「医療ルネサンス」という医療、介護に関する読売新聞の長期連載記事があります。内外の最新の医療技術や知識、思潮を一般の人にも分かりやすく紹介している優れた特集です。高齢の両親を在宅介護している私は介護の方法や方針で悩んだり壁にぶつかったときいつも有益なヒントをこの連載から得ています。
その医療ルネサンスが最近連続して胃ろうにスポットライトを当てています。論調を一言でいうと「胃ろうは不用」という立場のようです。
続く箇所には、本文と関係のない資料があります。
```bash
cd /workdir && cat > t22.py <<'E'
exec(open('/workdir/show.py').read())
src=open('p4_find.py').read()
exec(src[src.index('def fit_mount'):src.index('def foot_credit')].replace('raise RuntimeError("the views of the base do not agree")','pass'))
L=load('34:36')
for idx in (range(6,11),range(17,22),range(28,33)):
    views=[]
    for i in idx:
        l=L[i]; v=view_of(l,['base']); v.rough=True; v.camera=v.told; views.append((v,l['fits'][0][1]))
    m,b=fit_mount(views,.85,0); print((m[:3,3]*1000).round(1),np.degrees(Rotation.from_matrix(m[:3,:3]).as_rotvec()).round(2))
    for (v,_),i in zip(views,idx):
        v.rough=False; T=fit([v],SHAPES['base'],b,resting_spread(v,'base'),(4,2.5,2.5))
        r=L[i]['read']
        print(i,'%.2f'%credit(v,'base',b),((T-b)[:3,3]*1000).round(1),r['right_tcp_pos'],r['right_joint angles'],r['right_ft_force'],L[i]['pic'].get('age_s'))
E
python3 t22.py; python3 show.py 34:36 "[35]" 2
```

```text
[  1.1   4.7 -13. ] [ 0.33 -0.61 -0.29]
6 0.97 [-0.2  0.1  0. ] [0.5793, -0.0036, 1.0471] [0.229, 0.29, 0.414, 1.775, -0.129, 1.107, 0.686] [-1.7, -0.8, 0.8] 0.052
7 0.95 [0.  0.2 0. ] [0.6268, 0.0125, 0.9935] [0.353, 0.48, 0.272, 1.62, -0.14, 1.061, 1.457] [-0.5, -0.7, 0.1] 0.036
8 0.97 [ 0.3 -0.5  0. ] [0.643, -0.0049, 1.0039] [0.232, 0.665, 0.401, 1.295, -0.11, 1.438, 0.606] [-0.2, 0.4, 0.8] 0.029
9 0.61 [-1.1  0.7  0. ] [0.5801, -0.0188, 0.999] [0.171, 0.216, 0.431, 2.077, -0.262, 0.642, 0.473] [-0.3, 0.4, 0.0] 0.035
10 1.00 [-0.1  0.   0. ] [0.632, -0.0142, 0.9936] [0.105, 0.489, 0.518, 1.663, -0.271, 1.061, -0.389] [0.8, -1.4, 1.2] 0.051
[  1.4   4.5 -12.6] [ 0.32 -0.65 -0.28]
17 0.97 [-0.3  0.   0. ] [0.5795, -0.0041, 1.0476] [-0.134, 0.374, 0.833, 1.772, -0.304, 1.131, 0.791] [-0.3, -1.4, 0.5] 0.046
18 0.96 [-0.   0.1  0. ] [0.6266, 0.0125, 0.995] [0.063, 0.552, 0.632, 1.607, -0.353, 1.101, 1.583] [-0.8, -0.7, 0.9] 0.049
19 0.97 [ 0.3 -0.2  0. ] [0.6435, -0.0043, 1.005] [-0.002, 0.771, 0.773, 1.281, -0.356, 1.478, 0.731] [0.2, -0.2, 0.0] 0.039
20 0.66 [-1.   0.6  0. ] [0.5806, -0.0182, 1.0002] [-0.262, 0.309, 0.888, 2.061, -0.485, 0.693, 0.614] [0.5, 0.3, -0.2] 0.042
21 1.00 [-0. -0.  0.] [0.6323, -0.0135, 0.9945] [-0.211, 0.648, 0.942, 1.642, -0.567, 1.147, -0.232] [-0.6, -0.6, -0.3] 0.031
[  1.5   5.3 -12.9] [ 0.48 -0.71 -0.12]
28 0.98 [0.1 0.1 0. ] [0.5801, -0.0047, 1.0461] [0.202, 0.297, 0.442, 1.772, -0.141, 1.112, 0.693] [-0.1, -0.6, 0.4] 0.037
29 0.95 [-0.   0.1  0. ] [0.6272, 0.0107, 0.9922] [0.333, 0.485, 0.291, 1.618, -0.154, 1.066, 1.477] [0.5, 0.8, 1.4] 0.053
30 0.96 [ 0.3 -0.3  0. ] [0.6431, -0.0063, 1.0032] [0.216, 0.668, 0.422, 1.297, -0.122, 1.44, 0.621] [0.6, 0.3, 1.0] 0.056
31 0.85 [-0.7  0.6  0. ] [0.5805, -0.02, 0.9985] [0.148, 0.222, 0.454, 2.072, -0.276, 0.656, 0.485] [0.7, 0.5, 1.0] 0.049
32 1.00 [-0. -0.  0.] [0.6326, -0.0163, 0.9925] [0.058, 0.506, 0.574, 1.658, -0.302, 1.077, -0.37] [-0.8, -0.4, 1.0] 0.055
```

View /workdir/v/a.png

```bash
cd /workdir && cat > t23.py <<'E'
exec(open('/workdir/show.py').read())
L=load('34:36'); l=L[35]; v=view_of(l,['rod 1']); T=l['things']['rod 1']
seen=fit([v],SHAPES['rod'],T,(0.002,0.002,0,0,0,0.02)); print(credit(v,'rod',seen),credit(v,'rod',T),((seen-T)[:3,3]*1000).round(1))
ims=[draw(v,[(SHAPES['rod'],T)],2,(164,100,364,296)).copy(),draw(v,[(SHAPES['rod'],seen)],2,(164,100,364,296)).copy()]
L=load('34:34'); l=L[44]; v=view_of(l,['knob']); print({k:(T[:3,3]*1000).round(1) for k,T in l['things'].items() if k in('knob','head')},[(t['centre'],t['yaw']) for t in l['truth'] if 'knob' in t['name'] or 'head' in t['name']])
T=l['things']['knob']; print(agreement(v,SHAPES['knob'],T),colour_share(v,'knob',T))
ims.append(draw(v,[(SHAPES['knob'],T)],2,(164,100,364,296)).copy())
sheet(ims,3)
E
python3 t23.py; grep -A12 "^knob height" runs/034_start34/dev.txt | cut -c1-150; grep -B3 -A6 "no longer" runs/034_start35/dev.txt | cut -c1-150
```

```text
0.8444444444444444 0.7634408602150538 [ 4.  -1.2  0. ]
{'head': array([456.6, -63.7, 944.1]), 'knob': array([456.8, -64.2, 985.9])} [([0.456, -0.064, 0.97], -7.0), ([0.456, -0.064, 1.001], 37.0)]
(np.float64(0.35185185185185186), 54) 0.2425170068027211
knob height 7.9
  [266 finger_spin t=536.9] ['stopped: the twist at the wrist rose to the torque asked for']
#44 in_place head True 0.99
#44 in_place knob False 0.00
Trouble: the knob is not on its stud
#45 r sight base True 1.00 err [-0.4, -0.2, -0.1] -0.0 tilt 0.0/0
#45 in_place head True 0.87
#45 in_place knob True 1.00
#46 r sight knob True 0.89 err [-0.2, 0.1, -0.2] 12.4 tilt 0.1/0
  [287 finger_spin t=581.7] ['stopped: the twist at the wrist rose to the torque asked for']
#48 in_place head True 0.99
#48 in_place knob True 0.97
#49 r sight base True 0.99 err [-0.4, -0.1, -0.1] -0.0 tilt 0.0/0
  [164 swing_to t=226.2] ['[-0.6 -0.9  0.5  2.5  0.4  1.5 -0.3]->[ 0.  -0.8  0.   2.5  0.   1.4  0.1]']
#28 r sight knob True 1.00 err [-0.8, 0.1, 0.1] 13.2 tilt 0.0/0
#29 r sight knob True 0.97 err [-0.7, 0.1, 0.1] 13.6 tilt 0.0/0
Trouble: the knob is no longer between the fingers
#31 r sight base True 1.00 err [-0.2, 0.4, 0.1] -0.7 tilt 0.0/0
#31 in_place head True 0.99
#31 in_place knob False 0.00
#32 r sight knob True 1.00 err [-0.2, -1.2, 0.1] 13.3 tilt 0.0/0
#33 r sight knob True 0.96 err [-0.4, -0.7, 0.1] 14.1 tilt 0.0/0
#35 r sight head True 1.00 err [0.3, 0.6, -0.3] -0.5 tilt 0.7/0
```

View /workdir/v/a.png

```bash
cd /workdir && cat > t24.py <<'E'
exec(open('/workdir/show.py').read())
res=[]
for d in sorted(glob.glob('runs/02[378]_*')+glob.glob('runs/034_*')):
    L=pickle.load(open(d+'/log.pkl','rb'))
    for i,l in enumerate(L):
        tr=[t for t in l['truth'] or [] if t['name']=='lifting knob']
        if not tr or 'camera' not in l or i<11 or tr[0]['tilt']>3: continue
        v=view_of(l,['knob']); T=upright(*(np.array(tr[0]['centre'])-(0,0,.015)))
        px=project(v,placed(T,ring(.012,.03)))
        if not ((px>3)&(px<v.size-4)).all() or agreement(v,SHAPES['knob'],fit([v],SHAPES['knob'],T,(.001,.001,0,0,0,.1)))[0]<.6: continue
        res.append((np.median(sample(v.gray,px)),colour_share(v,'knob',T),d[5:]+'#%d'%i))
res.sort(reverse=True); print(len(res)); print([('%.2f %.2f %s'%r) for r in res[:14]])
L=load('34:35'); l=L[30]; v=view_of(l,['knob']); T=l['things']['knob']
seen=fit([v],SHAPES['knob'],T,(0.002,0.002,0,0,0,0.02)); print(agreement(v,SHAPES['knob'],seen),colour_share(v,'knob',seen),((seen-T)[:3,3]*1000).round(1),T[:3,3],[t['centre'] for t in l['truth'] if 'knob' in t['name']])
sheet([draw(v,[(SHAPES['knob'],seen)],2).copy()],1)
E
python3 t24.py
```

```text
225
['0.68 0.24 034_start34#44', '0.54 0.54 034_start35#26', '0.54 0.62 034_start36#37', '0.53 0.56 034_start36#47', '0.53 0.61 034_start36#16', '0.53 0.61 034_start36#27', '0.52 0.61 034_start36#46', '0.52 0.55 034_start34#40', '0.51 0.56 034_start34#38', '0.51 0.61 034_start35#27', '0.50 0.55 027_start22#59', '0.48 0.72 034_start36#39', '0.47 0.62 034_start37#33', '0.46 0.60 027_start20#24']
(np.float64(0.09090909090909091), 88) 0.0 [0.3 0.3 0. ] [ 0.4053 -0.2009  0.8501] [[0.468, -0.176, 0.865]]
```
食事から十分な栄養がとれなくなったとき、胃に直接穴を開けてチューブ経由で栄養食品を流し込むのが胃ろうですが、記事によると延命効果があまりない、胃から栄養剤が逆流して気管に入り肺炎を起こしやすいなどと総じて否定的です。
こうした記事の影響かどうか「胃ろうをつくらなくてよかった」という読者の声も多く寄せられています。しかし私は老いた親に胃ろうをつくるかどうか迷っている人に対して胃ろうのメリットについても十分考慮してほしいと思います。母に胃ろうをつくることを決断してよかったと信じている私の意見を述べてみます。
まず第1のメリットとして、胃ろうから栄養が十分とれるようになると体力がつきます。しばしば枯れ枝のようにやせ細っていた老人がずしりと重くなるという副作用を呈しますが、体重が増加するということは体力がつくことでもあり、風邪を引かなくなる、肺炎になりにくくなる、褥創にもかかりにくくなります。
第2に介護する家族にとって重度の認知症で寝たきりになった高齢者にご飯を食べさせる重労働が著しく軽減されます。基本的な栄養は胃に入っているわけですから、あとは情況に応じてプリンでもシャーベットでもヨーグルトでも好きなものを口から食べさせてあげればいいのです。
第3に「食事の楽しみがない人生なんて生きている意味がない」などと思うのは食欲が十分ある元気な人の固定観念に過ぎません。体が欲しているのは究極的には「栄養」であって「食べる楽しみ」ではありません。親を餓死させてはいけません。
私の母は胃ろうになってからすでに5年が経過しこの夏93歳になりました。95歳の父にとっても息子の私にとっても、認知症で寝たきりとはいえ元気に家で過ごしている母の存在が生きる原動力になっています。